Quit Making Excuses For Yourself: You wanna lose weight? Stop making up excuses why you can’t go to the gym, and stop eating like a fat fuck. You want to read a book? Stop wasting hours writing political posts on Facebook. You wanna make friends? JOIN SHIT (just please not Improv for the love of God.) You wanna get laid? Spread your legs and watch your back. You’re not too busy. If you’re a twenty-something without children or a significant other, you have nothing but time. I don’t care if you have a job, I have a “job” and I write this blog when I feel like it. The world is your uterus, start building a fetus in it.


Wear Clothes That You’re Comfortable In: I felt obligated to wear jeans today because I wore joggers the other day and everyone made snide remarks about my “sweatpants.” Fair enough, they’re very comfortable. But sometimes after you go on a camping trip and eat copious amounts of burgers, sausages, eggs and bacon (without working out at all, mostly just while drinking beer) your jeans just don’t fit like they used to. I’m walking like a bow legged sailor. Or maybe like a lego man. Or maybe like a wooden doll. Just something that can’t move it’s extremities with ease.



One last nugget of wisdom before I wrap up this breakfast burrito: you really don’t have to Eat, Pray or Love if you don’t want to.
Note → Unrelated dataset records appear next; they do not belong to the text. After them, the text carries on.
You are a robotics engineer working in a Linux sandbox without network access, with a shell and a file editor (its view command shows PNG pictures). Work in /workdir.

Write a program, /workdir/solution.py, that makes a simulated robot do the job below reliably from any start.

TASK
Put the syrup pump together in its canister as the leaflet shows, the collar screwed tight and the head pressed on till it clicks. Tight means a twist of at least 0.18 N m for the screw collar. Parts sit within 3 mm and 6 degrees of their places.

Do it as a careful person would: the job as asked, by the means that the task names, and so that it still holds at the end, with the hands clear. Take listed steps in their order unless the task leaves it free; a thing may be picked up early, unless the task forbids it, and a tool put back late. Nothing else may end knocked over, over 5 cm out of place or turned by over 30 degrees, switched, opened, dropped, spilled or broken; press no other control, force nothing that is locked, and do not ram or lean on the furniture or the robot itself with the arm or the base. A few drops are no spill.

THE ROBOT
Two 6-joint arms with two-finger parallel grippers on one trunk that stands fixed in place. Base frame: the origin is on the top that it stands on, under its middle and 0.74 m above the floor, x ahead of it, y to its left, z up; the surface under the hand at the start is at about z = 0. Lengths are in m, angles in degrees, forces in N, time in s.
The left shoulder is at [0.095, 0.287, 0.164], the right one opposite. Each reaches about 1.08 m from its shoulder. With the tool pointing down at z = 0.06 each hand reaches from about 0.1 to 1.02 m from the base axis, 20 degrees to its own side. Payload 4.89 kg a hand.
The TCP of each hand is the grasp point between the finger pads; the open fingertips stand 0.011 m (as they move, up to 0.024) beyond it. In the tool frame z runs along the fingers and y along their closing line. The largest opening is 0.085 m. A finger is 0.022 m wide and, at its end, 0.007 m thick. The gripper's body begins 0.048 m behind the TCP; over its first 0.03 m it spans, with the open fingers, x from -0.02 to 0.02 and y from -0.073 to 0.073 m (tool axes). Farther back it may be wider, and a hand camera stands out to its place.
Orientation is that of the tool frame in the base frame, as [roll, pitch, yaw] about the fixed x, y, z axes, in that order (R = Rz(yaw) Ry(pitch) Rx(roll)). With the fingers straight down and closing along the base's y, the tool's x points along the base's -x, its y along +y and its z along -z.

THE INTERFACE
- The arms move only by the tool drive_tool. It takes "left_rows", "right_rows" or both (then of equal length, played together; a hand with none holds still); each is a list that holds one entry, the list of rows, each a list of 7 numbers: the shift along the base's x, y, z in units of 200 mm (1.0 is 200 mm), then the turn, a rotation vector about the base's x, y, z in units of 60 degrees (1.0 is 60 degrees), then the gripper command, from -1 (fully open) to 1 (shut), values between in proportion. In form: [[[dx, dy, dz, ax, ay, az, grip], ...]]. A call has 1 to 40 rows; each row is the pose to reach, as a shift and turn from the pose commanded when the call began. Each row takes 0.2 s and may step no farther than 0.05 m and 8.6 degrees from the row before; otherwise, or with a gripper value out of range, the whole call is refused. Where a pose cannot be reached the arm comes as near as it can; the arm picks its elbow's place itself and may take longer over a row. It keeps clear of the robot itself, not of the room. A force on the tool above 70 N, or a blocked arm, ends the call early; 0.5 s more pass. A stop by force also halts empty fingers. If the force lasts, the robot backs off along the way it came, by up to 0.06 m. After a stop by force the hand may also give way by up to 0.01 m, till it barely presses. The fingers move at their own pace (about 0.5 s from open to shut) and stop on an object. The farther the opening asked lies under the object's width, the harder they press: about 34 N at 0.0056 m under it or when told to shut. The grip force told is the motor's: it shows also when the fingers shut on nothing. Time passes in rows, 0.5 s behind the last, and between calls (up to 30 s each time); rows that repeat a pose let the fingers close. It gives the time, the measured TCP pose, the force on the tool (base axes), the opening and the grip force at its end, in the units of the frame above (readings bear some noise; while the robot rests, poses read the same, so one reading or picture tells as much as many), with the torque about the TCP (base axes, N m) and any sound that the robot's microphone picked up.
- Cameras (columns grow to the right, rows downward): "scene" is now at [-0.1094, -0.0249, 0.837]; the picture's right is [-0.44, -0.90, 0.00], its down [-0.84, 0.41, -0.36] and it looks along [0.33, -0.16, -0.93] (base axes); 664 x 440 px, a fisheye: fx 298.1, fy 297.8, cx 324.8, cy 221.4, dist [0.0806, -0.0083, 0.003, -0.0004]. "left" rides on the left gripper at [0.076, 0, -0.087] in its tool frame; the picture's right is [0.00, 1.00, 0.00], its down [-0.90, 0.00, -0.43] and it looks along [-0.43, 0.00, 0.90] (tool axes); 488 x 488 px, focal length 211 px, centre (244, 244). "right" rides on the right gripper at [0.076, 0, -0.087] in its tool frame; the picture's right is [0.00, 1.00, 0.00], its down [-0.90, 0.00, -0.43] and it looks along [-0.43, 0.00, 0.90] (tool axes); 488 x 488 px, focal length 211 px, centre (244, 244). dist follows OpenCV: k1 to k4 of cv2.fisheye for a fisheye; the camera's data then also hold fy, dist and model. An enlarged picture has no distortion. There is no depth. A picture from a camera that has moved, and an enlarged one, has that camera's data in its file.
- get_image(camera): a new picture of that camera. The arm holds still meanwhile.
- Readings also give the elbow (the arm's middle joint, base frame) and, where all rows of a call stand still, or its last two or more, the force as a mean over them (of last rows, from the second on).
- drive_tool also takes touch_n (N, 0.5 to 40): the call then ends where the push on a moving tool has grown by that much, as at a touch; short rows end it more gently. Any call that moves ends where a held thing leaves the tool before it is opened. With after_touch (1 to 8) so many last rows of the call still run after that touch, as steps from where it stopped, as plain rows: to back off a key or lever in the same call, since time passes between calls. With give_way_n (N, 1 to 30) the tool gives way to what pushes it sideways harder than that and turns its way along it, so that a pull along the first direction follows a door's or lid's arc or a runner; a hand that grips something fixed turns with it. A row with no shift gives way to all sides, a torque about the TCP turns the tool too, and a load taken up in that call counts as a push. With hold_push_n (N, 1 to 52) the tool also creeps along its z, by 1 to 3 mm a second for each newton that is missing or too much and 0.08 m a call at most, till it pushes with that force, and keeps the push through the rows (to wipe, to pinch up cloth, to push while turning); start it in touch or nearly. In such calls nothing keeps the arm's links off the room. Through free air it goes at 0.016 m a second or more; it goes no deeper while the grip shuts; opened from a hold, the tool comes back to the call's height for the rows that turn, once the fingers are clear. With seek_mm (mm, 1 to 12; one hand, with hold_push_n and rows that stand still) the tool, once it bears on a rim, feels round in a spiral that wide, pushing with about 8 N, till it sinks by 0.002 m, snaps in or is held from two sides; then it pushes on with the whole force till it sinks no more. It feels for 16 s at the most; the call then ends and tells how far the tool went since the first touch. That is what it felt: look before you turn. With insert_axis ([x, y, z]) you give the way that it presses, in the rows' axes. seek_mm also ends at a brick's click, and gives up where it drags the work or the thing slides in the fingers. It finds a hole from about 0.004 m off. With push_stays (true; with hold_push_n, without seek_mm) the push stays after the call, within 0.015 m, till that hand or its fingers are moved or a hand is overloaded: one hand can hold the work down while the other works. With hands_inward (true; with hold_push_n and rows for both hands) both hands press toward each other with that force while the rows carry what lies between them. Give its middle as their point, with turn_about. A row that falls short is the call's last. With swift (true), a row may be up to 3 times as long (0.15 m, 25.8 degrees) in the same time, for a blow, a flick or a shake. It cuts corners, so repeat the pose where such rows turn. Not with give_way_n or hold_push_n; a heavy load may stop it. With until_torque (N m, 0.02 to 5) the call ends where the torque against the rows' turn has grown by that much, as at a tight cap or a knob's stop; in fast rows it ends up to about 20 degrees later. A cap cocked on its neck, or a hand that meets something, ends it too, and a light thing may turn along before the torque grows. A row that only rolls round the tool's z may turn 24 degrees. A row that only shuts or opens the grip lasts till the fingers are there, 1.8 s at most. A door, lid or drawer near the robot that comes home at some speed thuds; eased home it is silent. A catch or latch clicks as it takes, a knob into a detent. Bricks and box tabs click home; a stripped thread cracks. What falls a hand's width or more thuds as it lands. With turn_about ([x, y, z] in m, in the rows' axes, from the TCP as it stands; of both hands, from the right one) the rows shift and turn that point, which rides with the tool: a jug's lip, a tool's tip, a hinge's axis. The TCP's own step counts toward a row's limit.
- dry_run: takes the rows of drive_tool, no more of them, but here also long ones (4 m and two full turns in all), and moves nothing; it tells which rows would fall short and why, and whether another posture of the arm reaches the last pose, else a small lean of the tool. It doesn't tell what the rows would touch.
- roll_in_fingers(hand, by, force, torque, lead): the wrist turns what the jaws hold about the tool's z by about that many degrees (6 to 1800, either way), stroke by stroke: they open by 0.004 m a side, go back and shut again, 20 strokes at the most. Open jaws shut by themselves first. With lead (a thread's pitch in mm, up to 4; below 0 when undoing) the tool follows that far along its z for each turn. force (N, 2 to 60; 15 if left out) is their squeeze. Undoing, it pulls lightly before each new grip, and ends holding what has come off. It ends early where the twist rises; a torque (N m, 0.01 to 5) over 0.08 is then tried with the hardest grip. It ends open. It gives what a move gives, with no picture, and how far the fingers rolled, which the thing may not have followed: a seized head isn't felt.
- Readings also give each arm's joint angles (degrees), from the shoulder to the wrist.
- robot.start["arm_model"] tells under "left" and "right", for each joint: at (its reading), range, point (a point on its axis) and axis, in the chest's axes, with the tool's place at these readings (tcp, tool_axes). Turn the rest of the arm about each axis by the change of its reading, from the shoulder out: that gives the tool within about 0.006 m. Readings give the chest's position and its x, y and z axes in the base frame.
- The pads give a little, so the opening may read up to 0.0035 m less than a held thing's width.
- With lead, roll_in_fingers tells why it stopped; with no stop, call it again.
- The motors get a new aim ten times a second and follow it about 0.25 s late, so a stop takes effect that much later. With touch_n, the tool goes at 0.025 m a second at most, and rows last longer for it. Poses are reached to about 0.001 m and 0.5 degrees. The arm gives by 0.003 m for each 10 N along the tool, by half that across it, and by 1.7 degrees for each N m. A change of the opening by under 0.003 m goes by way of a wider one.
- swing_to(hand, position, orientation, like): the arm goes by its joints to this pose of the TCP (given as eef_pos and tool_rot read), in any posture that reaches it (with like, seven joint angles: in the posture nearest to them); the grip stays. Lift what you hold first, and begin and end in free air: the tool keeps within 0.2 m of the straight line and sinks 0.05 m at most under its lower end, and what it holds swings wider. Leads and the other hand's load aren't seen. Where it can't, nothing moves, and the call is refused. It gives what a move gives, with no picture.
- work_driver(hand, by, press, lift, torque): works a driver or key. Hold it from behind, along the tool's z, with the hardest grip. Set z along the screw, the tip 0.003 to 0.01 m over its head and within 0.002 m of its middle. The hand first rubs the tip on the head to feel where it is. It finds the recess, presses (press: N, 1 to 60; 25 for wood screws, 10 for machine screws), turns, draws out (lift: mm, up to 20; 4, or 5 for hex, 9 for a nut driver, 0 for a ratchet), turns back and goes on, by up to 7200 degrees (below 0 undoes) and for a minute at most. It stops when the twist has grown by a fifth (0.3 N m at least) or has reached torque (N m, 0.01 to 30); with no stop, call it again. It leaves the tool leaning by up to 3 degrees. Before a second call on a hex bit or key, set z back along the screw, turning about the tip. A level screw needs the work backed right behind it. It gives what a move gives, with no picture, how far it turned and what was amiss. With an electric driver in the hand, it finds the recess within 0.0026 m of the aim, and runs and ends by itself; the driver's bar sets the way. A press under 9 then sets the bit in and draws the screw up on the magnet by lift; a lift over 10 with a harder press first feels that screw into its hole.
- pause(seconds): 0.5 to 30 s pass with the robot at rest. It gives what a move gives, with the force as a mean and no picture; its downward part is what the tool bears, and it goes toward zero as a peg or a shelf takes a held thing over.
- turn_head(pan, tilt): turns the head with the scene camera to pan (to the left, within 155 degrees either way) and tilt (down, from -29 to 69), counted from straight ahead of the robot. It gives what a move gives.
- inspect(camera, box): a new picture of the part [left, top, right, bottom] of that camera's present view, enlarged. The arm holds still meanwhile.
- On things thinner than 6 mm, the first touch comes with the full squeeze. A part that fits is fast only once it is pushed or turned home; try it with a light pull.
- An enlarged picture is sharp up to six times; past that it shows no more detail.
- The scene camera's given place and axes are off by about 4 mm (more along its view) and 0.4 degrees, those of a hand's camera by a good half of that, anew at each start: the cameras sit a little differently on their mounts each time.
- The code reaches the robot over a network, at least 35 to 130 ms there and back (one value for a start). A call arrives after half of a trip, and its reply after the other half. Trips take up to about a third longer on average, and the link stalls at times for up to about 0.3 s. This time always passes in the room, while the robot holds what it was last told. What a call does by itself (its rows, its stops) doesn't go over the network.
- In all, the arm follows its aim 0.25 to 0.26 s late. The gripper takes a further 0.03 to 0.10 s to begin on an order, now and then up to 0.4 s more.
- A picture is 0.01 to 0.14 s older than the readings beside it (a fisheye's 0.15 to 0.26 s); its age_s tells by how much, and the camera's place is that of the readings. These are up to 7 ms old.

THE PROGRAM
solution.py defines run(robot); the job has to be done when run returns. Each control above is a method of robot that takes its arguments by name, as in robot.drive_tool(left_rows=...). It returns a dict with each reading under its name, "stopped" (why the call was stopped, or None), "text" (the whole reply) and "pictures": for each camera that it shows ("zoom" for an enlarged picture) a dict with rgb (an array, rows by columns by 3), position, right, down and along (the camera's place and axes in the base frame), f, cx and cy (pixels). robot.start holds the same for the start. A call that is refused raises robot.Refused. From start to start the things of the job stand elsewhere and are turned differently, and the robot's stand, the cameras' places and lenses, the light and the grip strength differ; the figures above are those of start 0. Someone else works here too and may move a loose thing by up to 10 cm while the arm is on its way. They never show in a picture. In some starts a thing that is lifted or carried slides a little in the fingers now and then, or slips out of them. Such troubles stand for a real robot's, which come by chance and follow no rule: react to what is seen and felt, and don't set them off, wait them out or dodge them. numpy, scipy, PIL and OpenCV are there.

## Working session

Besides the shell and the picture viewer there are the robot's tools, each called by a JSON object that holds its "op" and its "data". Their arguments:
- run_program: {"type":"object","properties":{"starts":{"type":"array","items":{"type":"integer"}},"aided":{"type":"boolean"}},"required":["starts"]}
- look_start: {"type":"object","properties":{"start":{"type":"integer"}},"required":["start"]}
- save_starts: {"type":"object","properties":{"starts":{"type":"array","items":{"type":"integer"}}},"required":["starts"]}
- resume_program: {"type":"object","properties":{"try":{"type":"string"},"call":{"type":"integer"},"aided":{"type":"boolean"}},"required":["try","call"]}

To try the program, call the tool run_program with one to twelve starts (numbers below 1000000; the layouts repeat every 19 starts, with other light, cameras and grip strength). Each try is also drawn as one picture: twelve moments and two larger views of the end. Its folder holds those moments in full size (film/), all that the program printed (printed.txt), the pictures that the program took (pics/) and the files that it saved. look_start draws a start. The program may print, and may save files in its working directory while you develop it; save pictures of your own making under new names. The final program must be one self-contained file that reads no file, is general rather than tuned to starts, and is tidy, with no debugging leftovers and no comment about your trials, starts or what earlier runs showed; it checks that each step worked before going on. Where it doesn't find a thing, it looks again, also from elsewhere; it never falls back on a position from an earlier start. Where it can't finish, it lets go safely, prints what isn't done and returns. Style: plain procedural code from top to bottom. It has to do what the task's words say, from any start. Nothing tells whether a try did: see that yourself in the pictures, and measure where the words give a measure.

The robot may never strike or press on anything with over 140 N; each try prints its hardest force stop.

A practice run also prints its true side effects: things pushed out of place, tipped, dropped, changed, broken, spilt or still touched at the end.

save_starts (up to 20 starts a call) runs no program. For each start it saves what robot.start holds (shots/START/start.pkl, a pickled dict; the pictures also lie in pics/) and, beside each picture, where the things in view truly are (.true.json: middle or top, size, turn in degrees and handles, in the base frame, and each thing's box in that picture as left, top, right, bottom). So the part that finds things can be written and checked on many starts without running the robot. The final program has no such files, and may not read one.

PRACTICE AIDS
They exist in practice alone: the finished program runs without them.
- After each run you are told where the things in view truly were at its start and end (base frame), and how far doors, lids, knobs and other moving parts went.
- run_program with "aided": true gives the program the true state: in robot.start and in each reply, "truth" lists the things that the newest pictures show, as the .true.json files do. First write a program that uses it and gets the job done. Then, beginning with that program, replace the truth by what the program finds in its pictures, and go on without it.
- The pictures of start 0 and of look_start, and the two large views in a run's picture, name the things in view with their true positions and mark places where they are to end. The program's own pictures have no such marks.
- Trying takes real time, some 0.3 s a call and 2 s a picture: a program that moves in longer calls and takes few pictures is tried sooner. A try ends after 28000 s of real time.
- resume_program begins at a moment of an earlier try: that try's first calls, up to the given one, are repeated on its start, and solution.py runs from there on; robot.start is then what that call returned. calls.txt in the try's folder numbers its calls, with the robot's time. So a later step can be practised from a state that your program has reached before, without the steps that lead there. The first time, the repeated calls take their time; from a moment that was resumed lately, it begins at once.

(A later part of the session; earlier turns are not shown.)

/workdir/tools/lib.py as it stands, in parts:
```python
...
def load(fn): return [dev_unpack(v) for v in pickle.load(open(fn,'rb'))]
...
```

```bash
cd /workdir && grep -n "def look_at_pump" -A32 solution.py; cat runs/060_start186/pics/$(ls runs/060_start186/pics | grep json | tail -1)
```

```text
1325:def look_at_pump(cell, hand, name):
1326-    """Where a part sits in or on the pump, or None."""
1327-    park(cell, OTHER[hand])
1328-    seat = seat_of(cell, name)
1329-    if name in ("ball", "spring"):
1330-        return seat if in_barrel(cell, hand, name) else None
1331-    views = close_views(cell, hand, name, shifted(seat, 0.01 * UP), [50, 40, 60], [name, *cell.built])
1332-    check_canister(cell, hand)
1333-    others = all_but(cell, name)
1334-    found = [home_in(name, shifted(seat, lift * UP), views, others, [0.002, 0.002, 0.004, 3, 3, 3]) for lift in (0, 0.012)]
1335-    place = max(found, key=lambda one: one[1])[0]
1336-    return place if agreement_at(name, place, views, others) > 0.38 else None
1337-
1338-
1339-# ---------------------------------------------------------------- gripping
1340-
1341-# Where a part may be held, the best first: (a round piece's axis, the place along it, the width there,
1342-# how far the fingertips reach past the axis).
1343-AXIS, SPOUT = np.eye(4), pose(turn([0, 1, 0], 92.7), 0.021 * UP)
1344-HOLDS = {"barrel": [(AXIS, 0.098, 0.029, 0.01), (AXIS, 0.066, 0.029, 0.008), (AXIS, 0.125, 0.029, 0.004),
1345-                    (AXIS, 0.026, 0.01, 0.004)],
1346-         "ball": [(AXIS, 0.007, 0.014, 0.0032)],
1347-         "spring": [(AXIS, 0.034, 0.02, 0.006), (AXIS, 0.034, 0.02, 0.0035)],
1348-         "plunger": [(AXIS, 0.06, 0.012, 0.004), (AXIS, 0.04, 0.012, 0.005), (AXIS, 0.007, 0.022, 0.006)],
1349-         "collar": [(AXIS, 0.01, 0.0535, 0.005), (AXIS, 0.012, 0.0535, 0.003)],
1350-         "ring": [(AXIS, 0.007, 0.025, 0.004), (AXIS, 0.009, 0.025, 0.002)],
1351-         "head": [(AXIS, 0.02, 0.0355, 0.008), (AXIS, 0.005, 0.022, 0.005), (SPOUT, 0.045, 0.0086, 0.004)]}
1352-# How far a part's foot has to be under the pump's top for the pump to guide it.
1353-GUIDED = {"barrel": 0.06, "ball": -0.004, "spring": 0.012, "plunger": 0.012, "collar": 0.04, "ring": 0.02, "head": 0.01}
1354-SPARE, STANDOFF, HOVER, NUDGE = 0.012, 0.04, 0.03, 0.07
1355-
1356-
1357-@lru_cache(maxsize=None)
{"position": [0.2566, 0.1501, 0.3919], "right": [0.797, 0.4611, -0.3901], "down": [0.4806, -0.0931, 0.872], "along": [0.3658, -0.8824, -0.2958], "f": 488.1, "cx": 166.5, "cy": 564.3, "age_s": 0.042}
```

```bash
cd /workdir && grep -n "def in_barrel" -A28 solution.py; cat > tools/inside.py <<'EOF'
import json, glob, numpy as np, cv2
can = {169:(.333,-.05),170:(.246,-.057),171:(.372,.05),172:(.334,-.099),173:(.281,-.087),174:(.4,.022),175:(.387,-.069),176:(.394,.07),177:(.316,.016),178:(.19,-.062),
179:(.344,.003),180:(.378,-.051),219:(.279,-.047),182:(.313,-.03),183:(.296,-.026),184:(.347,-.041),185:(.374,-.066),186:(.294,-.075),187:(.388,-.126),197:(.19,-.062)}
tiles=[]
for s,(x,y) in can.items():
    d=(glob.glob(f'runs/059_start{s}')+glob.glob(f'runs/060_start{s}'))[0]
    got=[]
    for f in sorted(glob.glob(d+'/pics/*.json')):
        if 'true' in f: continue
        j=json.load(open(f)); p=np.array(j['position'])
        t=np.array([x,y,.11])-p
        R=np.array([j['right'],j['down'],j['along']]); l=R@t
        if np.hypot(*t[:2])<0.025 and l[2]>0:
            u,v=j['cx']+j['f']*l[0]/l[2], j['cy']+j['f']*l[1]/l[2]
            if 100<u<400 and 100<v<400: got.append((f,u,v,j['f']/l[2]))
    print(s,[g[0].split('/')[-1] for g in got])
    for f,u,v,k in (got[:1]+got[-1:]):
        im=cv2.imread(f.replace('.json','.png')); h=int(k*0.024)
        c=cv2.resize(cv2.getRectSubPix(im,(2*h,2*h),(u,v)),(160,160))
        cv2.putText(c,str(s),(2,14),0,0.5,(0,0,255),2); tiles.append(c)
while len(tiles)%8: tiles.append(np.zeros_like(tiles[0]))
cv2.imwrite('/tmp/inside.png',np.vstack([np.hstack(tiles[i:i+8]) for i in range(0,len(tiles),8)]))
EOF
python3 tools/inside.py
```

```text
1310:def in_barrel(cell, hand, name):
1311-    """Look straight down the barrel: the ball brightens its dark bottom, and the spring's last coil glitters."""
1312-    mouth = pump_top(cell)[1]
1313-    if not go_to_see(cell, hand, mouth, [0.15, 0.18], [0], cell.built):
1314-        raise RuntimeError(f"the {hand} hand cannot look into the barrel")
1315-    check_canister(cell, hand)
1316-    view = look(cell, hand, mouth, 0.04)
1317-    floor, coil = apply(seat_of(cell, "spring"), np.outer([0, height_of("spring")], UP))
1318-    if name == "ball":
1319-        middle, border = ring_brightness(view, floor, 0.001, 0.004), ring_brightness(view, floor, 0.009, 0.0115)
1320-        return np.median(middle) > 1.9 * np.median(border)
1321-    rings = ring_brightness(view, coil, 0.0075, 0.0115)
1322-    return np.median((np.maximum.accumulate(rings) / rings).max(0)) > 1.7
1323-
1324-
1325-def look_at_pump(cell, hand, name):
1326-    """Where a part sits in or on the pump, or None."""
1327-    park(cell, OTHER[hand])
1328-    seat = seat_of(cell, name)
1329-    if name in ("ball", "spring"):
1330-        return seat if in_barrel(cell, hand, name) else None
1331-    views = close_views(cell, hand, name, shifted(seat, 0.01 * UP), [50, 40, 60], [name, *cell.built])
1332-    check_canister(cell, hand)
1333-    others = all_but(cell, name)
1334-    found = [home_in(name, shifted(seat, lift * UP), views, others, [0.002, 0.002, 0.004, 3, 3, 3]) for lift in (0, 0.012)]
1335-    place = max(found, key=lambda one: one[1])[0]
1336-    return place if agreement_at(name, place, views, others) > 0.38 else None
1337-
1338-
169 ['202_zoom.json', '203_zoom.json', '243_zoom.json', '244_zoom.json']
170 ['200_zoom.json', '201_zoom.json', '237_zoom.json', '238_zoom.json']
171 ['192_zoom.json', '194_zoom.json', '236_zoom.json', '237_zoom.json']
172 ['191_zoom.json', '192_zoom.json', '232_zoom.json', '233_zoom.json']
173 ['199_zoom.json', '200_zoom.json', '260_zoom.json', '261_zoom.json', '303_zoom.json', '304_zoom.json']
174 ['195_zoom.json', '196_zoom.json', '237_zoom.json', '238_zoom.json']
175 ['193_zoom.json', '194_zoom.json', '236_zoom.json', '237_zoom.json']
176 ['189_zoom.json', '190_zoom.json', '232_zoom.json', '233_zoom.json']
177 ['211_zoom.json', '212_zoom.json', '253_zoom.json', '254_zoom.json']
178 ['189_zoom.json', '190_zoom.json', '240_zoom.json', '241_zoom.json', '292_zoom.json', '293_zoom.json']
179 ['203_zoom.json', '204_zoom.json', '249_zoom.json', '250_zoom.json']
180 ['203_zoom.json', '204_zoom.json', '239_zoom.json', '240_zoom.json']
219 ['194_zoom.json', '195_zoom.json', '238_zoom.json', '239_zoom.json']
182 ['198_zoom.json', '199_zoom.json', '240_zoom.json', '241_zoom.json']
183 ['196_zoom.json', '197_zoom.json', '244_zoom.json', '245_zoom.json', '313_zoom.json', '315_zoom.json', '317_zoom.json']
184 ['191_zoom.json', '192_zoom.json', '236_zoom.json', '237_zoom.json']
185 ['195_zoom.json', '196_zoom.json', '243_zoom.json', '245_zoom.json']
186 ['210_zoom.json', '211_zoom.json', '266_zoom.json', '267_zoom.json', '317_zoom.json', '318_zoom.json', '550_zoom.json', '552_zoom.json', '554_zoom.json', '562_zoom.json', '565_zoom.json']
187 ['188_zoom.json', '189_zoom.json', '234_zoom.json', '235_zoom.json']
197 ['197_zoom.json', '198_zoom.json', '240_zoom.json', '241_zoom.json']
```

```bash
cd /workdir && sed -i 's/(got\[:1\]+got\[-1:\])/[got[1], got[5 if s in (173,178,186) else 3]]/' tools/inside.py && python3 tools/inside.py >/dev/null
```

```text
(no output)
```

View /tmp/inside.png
Of those three activities, I am only doing one of them. It is Eat. Praying is fine if you’re a religious person or know how to pray to an ambiguous Godlike creature. Loving is cool too- but if you’re in this mess in the first place I’m assuming your heart has turned into a shriveled up black hole like mine. My heart is like a pancake that was left on the griddle for too long. It’s pretty much just charcoal, butter and flour. If you poke my heart it will disintegrate and its ashes will absorb into different parts of my body, giving me some kind of communicable disease that will shorten my lifespan drastically. Please, don’t touch my heart. So of the three things, Eat, Pray, Love… Just make sure to pick one and do it well.